Song by Nusrat Fateh Ali Khan

from the album Sangam
- Language: Urdu
- Released: 1996
- Genre: Ghazal
- Length: 10:00
- Composer: Nusrat Fateh Ali Khan
- Lyricist: Javed Akhtar

= Afreen Afreen =

Song performed by Nusrat Fateh Ali Khan

"Afreen Afreen" (آفریں آفریں ) is a nazm (song) composed and performed by Nusrat Fateh Ali Khan with lyrics written by Javed Akhtar. It first featured on their collaborative album Sangam in 1996. In 2003, a studio version of the song was recorded by Nusrat's nephew Rahat Fateh Ali Khan for the album Best of Khan 3, released by Hi-Tech Music Ltd. In 2016, it was covered by Rahat Fateh Ali Khan and Momina Mustehsan during season 9 of Coke Studio.

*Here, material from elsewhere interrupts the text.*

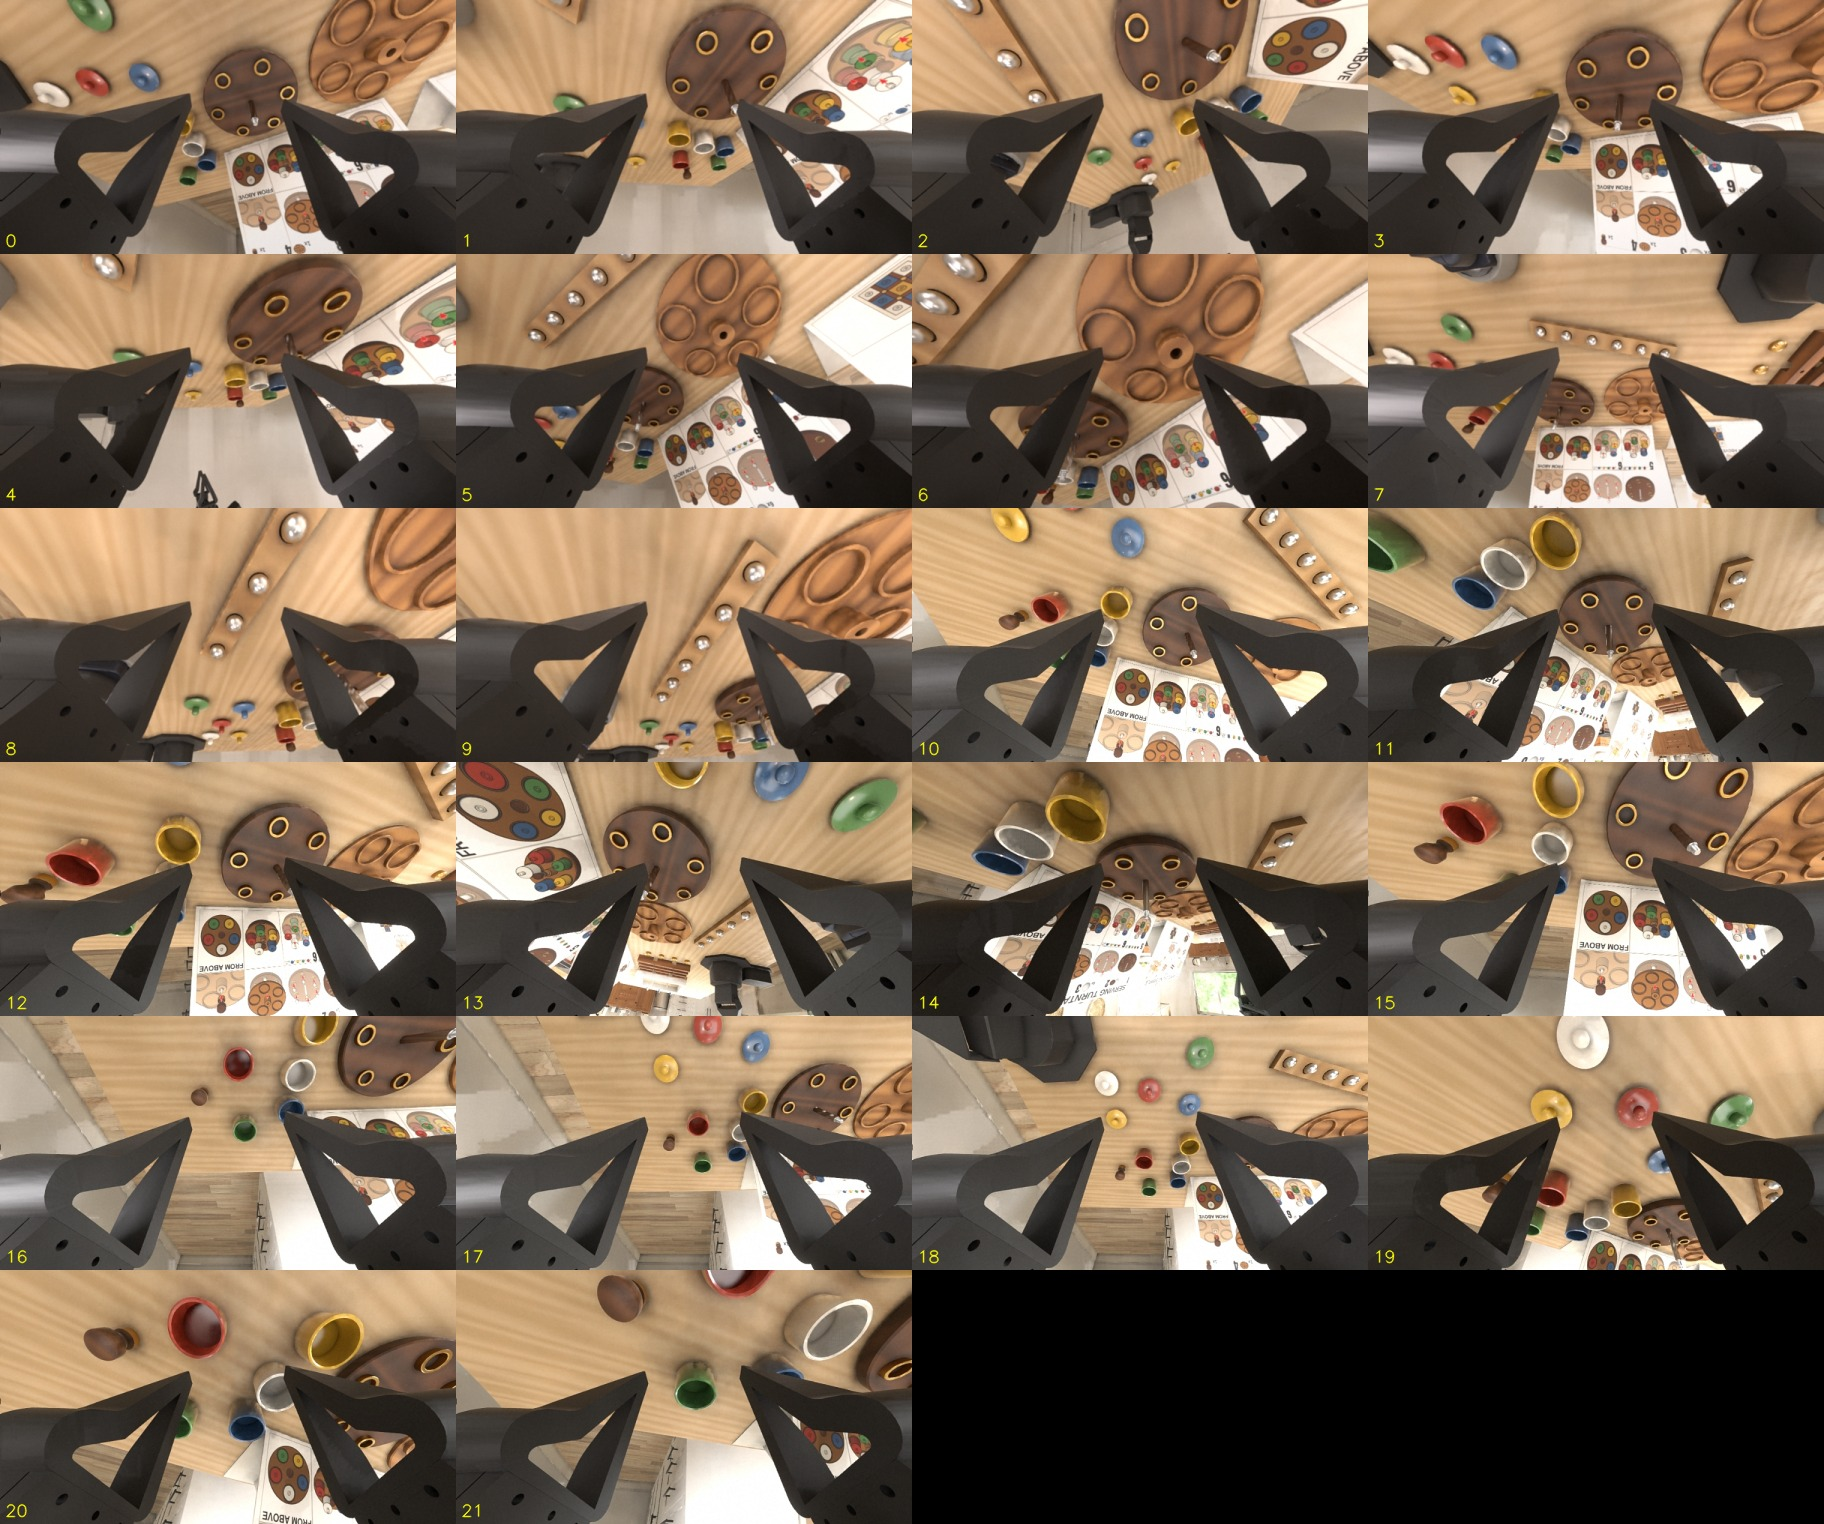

== 2003 Studio Version by Rahat Fateh Ali Khan ==

A lesser-known yet deeply soulful rendition of "Afreen Afreen" was recorded as a studio track by Rahat Fateh Ali Khan and released in 2003 by UK-based label Hi-Tech Music Ltd. This version was included in the compilation album Best of Khan 3. Unlike the original qawwali by Nusrat Fateh Ali Khan and the later Coke Studio duet, this recording features a stripped-down musical arrangement and a solo vocal performance by Rahat Fateh Ali Khan, emphasizing emotional depth and spiritual longing. The lyrics remain largely faithful to the traditional verses, while the vocal style leans more toward romantic Sufi interpretation. Though it did not receive widespread media coverage, it remains a favorite among devoted fans of South Asian devotional and classical fusion music.

==1996 version==
"Afreen Afreen" was first released during the IndiPop and fusion music wave of the mid-1990s as a non-film music video. The music video featured Lisa Ray and Himanshu Malik.

==2016 version==

It was later rendered by Rahat Fateh Ali Khan with Momina Mustehsan, during season 9 episode 2 of Pakistani musical TV show Coke Studio. The music was directed by Faakhir Mehmood.

=== Personnel ===
- Lyricist: Javed Akhtar
- Artists: Rahat Fateh Ali Khan & Momina Mustehsan
- Music director: Faakhir Mehmood
- Produced & directed By: Strings
- Guest musician: Joshua Keith Benjamin (keyboards)
- House band: Imran Akhond (guitars), Aahad Nayani (drums), Kamran 'Mannu' Zafar (bass), Kashan Admani (guitars), Haider Alo (keyboard/piano), Abdul Aziz Kazi (percussions)
- Backing vocalist: Rachel Viccaji, Shahab Hussain, Nimra Rafiq

=== Popularity ===
As of June 2024, it has garnered over 509 million views on YouTube, it is currently third on the list of most viewed YouTube videos of Pakistani-origin, just after Atif Aslam's rendition of "Tajdar-e-Haram" having 342 million views. It was the most-watched Pakistani music video of 2016. According to Google, its lyrics were one of the most searched lyrics for the year 2017. Momina Mustehsan became the fifth-most googled person in Pakistan in 2016.

== Version listings ==

1996 version
| No. | Title | Length |
|---|---|---|
| 1. | "Afreen Afreen" | 10:00 |

2016 version
| No. | Title | Length |
|---|---|---|
| 1. | "Afreen Afreen" | 6:45 |

2003 version
| No. | Title | Length |
|---|---|---|
| 1. | "Afreen Afreen" | 6:40 |

== Table of contents ==

| Year | Film/Album | Genre | Language(s) | Length | Singer | Composer | Ref(s). |
| 1990 | Sangam | Ghazal | Urdu | 10:00 | Nusrat Fateh Ali Khan | Nusrat Fateh Ali Khan |  |
| 2016 | Coke Studio S9E2 | Pop | 6:45 | Rahat Fateh Ali Khan & Momina Mustehsan | Fakhar Mehmood |  |

== See also ==

- Tajdar-e-Haram
- Tera Woh Pyar
- Nusrat Fateh Ali Khan discography
- Rahat Fateh Ali Khan discography
- Coke Studio (Pakistani season 9)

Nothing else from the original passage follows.